Speaker:   Alexander Engau
  Department of Mathematical Sciences
  Clemson University, USA


Title: Beyond Pareto Optimality: Domination and Decomposition in Multiobjective Programming


Abstract:


During the last few decades, multiobjective programming has received much attention for both its numerous theoretical advances as well as its continued success in modeling and solving real-life decision problems in business and engineering. In extension of the traditional concept of Pareto optimality, this research investigates the more general notion of domination and establishes various theoretical results that lead to new optimization methods and support decision-making.

I first present some new results that characterize the nondominated set of a general vector optimization problem when the underlying domination structure is defined in terms of cones. Using concepts from linear algebra and convex analysis, a well known result relating nondominated points for polyhedral cones with Pareto solutions is generalized to nonpolyhedral cones, that are induced by positively homogeneous functions, and to translated polyhedral cones that are used to describe a notion of approximate nondominance. Pareto-oriented scalarization methods are modified and new solution methods are proposed for these two classes of cones. In addition, necessary and sufficient conditions for nondominance with respect to a variable domination cone are developed, and some specific results for the case of Bishop-Phelps cones are derived.

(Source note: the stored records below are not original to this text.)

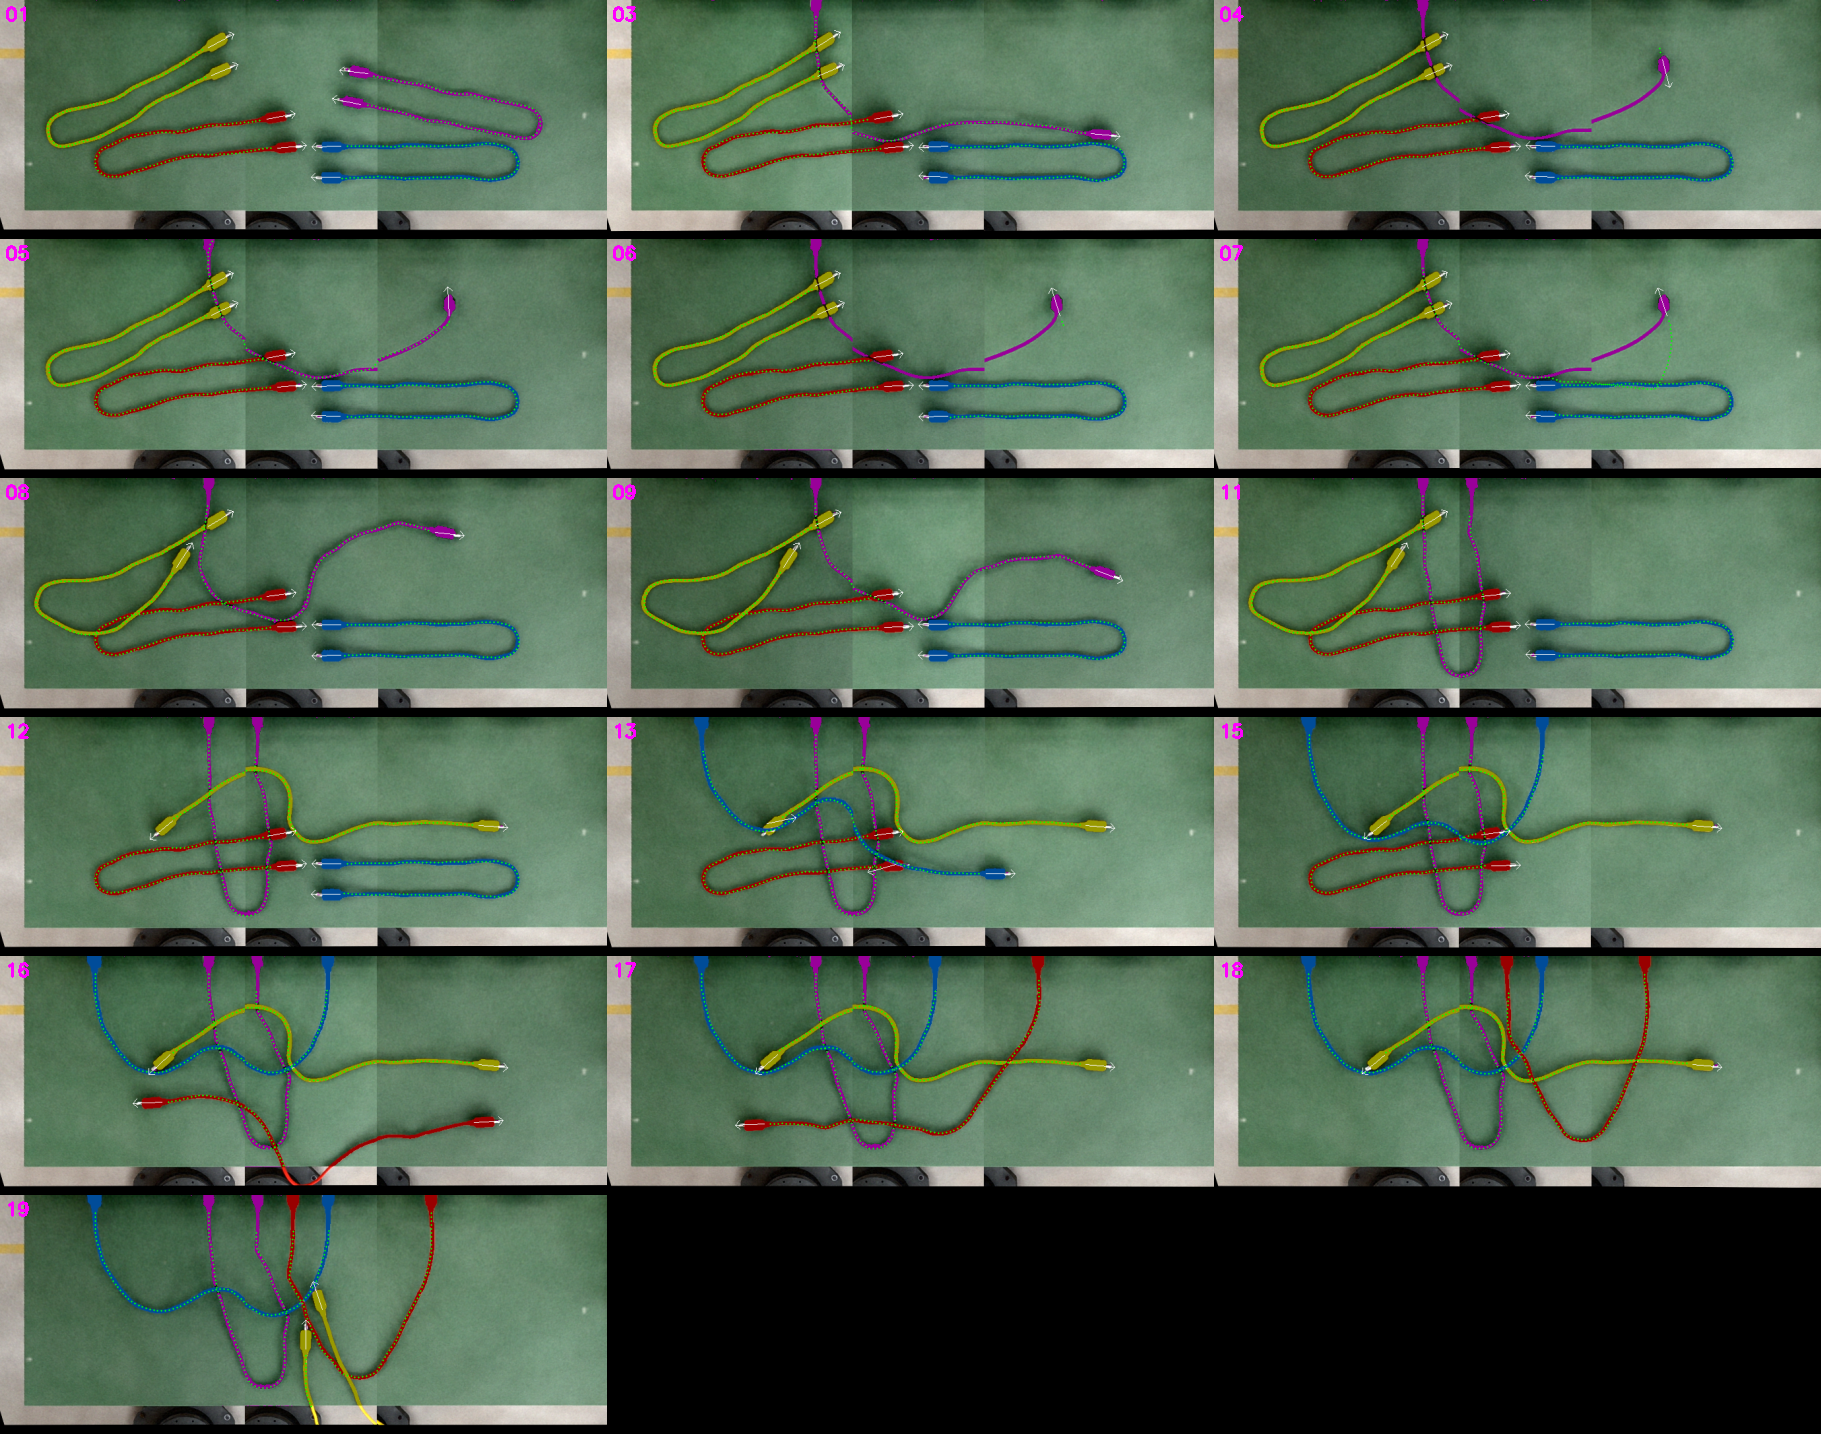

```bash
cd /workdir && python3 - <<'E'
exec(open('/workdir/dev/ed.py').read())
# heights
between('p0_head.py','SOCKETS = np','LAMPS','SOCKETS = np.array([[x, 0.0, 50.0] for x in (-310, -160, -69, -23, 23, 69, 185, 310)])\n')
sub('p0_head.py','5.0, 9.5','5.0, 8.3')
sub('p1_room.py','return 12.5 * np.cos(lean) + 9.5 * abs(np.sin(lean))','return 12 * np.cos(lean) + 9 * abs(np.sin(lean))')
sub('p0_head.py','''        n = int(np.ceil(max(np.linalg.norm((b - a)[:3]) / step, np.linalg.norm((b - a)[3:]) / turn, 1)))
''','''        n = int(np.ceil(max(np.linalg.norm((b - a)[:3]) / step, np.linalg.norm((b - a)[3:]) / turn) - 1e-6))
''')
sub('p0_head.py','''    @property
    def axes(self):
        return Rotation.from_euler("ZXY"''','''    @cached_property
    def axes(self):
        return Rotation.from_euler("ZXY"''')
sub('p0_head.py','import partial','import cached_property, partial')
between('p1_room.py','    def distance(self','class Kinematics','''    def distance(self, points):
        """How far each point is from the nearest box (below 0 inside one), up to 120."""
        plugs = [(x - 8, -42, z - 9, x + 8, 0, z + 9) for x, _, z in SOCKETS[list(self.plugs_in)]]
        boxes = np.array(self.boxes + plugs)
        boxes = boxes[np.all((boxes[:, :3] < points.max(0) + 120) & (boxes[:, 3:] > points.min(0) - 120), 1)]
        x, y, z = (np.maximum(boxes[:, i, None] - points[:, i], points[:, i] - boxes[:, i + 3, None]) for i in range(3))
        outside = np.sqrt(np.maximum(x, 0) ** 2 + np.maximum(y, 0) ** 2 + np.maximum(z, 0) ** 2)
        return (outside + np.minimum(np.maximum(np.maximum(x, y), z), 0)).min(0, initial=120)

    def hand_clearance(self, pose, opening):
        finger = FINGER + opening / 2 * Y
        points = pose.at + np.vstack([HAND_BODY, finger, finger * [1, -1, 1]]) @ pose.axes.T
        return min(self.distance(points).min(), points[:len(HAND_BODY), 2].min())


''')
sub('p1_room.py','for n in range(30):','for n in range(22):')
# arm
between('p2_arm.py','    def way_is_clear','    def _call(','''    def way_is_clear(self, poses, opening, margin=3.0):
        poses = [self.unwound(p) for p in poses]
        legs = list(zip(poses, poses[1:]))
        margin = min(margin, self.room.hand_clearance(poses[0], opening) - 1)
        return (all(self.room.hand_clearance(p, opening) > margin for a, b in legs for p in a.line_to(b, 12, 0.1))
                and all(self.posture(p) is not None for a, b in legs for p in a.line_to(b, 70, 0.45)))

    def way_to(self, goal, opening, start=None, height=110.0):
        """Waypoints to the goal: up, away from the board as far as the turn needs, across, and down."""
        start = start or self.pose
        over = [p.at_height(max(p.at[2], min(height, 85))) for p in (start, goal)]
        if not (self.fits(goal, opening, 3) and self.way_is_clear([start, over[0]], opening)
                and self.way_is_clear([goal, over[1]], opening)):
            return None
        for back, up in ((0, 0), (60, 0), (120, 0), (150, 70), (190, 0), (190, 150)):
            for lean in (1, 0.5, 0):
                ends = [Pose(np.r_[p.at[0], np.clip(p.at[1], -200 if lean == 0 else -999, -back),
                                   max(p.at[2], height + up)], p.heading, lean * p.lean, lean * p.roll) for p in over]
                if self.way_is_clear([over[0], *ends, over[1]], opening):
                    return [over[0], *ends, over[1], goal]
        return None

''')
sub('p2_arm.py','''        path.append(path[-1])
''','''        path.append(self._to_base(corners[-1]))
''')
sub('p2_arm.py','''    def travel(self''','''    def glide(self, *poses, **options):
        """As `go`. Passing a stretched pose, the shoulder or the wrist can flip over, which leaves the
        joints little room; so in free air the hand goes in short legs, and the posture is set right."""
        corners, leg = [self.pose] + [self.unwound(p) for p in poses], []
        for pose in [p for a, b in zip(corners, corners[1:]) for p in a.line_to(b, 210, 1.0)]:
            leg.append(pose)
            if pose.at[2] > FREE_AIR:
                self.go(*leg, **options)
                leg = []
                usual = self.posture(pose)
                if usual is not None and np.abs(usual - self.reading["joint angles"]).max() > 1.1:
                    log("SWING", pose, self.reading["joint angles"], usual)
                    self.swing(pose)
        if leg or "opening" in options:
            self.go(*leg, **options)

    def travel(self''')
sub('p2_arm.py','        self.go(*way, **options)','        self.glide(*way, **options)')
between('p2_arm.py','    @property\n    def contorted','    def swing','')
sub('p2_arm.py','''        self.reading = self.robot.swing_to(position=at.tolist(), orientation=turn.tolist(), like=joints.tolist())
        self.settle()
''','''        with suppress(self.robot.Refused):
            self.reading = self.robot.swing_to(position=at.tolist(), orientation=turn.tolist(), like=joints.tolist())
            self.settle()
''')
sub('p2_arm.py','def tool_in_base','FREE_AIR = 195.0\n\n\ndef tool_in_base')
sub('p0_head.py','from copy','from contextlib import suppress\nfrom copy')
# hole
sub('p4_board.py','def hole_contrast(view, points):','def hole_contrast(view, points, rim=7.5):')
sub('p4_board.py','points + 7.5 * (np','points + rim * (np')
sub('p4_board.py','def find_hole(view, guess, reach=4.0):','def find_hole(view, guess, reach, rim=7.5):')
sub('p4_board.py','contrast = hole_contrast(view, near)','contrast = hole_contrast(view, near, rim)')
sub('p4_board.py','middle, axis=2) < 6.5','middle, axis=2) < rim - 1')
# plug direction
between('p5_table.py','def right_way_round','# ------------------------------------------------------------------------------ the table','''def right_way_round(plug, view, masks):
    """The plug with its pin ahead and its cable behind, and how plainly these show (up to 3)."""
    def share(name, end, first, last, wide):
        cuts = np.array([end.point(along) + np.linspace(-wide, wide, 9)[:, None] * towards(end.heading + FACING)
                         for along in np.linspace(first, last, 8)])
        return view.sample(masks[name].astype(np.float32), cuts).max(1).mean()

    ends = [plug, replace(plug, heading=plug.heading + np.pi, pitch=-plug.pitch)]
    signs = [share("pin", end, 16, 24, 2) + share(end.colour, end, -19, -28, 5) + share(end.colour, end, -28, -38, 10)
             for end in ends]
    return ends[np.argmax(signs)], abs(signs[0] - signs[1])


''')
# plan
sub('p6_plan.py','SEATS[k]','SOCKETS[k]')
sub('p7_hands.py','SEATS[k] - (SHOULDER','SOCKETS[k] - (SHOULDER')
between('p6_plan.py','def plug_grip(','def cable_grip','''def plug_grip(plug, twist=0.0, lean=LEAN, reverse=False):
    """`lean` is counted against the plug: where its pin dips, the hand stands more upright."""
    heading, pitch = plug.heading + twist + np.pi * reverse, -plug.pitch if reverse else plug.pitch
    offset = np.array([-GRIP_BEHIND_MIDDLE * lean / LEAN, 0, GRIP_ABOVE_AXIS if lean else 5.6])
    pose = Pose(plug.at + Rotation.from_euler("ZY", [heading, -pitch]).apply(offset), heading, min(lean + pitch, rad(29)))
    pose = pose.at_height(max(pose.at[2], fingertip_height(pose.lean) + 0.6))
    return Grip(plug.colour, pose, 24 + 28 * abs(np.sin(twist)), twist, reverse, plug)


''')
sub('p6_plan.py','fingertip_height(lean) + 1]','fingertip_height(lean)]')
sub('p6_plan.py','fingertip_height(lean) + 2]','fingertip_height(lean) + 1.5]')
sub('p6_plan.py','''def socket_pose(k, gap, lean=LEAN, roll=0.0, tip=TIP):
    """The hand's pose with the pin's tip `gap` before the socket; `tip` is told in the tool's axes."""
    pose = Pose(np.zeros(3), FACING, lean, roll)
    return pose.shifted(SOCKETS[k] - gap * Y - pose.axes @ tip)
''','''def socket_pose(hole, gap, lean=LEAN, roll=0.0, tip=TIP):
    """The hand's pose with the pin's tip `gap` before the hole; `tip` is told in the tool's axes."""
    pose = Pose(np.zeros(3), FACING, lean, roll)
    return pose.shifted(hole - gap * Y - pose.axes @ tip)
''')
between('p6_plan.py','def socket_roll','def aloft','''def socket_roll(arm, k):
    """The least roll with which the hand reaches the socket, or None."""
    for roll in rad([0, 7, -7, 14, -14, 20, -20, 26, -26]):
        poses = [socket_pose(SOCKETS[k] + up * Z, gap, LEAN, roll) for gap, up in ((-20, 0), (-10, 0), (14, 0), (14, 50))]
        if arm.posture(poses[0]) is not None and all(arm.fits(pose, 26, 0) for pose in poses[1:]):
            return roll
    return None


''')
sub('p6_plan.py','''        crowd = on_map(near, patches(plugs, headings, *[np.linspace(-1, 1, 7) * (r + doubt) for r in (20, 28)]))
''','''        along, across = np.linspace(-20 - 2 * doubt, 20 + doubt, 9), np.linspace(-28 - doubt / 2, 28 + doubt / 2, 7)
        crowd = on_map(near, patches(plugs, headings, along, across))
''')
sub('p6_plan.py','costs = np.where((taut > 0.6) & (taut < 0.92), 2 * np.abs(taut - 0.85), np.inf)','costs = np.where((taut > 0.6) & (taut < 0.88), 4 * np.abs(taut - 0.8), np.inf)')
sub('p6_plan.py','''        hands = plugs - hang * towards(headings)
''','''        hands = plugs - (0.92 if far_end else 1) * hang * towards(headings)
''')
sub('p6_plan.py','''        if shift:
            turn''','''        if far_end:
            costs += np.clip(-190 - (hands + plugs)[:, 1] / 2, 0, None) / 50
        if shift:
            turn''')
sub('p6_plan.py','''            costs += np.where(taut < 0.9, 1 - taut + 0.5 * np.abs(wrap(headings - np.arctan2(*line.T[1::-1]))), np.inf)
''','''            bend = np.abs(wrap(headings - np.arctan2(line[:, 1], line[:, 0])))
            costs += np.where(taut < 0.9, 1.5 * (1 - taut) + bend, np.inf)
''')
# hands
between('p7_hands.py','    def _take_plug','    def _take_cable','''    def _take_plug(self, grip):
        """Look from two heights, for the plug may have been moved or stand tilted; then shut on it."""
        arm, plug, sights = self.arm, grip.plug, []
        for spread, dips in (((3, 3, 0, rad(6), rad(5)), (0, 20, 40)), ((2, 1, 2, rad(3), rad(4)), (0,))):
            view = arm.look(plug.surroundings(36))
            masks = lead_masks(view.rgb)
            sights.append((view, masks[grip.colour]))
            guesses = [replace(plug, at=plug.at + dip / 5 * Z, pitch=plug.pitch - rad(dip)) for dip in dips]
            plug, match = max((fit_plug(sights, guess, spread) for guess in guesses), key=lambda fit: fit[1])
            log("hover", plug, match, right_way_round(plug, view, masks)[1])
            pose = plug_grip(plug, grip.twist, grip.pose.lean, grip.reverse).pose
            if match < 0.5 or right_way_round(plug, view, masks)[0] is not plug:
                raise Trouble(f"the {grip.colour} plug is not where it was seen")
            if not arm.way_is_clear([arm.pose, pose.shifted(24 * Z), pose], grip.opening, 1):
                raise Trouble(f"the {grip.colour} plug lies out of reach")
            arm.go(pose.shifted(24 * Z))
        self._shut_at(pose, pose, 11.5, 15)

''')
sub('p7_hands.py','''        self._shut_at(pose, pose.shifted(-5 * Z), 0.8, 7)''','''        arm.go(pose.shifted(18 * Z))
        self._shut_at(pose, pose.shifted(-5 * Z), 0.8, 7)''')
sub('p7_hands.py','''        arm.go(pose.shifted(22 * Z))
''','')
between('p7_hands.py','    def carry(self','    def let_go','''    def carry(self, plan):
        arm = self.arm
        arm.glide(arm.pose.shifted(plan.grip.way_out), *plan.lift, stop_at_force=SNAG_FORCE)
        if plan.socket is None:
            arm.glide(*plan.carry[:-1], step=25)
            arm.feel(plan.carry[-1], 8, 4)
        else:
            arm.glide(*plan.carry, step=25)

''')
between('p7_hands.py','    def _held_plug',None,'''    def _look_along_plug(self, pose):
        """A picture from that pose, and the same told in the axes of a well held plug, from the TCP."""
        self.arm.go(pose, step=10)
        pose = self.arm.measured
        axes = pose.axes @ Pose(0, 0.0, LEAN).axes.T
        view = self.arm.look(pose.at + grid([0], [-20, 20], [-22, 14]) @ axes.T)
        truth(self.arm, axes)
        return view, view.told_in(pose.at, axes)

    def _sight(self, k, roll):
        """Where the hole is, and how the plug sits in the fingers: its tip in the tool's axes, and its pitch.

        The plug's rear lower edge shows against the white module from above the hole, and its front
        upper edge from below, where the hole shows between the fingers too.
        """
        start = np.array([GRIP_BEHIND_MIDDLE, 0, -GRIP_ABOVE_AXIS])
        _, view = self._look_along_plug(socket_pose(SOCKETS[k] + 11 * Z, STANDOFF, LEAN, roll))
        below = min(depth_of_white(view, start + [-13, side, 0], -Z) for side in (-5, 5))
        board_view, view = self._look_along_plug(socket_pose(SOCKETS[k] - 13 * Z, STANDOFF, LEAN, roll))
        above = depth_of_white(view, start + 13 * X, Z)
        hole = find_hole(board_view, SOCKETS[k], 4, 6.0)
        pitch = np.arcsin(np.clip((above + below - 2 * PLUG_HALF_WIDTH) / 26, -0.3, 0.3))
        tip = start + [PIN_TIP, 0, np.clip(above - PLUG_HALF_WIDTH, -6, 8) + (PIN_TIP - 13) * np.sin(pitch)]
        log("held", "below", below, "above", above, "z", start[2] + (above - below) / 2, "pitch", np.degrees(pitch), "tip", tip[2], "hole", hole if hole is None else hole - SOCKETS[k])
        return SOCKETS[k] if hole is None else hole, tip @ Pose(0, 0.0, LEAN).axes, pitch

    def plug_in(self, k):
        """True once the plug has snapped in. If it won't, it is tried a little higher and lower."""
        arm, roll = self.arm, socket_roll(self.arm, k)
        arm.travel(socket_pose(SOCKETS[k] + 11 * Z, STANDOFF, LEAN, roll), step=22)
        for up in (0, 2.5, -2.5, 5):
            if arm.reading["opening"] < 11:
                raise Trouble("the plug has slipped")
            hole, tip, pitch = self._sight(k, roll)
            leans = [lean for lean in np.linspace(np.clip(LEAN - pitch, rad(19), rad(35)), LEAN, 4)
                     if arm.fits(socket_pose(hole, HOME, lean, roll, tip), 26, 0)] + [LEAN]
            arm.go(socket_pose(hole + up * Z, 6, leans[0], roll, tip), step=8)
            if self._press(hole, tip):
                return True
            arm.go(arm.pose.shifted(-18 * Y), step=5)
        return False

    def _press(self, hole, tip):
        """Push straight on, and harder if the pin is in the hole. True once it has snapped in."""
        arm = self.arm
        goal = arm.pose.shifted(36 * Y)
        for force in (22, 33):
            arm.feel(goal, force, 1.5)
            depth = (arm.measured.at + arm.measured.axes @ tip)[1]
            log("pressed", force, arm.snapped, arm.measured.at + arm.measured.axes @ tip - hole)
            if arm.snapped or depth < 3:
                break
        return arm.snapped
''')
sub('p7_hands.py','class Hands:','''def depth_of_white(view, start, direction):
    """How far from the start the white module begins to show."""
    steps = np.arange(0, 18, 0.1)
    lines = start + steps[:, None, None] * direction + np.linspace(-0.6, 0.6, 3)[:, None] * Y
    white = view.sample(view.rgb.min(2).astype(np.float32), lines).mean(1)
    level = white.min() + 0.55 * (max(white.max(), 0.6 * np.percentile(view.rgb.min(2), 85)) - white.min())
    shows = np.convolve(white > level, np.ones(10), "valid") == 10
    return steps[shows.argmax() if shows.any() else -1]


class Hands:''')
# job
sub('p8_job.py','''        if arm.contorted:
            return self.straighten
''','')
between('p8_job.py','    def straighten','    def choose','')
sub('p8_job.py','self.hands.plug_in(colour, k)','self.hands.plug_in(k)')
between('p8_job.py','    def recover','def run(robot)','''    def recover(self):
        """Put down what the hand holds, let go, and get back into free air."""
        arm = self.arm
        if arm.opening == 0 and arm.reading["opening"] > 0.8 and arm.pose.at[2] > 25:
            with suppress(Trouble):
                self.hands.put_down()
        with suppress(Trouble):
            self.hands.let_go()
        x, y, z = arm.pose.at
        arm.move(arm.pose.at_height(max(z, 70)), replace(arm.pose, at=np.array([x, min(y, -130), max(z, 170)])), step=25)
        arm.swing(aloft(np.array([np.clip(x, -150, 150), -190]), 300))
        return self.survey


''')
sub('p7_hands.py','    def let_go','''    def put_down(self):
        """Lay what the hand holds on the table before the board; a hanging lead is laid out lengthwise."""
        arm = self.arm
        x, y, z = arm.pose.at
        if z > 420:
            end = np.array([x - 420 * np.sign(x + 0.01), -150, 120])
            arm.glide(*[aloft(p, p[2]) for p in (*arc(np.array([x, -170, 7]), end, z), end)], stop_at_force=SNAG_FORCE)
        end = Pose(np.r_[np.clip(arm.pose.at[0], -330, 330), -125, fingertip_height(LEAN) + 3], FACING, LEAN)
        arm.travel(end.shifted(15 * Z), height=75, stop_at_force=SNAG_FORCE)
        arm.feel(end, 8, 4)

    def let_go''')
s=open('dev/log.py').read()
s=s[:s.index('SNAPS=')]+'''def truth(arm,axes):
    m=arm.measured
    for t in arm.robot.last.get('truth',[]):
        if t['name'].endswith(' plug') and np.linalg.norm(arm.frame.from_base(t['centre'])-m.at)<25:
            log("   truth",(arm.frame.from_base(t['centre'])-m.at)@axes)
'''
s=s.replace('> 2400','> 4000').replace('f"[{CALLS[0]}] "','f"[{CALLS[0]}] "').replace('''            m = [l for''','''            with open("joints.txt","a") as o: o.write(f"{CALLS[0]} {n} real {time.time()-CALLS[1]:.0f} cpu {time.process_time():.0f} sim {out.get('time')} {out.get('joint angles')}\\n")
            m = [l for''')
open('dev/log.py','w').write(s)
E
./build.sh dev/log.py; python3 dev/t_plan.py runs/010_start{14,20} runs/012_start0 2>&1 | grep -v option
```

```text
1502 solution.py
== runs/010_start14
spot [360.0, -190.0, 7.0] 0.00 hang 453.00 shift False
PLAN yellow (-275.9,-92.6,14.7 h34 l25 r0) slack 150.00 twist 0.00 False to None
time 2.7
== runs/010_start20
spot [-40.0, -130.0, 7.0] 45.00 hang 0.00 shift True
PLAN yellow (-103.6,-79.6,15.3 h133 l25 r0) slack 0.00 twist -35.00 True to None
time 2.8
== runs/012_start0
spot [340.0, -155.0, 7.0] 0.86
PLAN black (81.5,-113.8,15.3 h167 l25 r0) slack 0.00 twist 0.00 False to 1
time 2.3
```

Based on my theoretical results, I then propose objective decompositions for large-scale multiobjective programs and establish relationships between solutions for the original and for the decomposed subproblems. Using the concept of approximate nondominance, a novel decision-making procedure is formulated and coordinates tradeoffs between these subproblems to find a preferred solution for the overall problem. The procedure is applied to a portfolio optimization problem.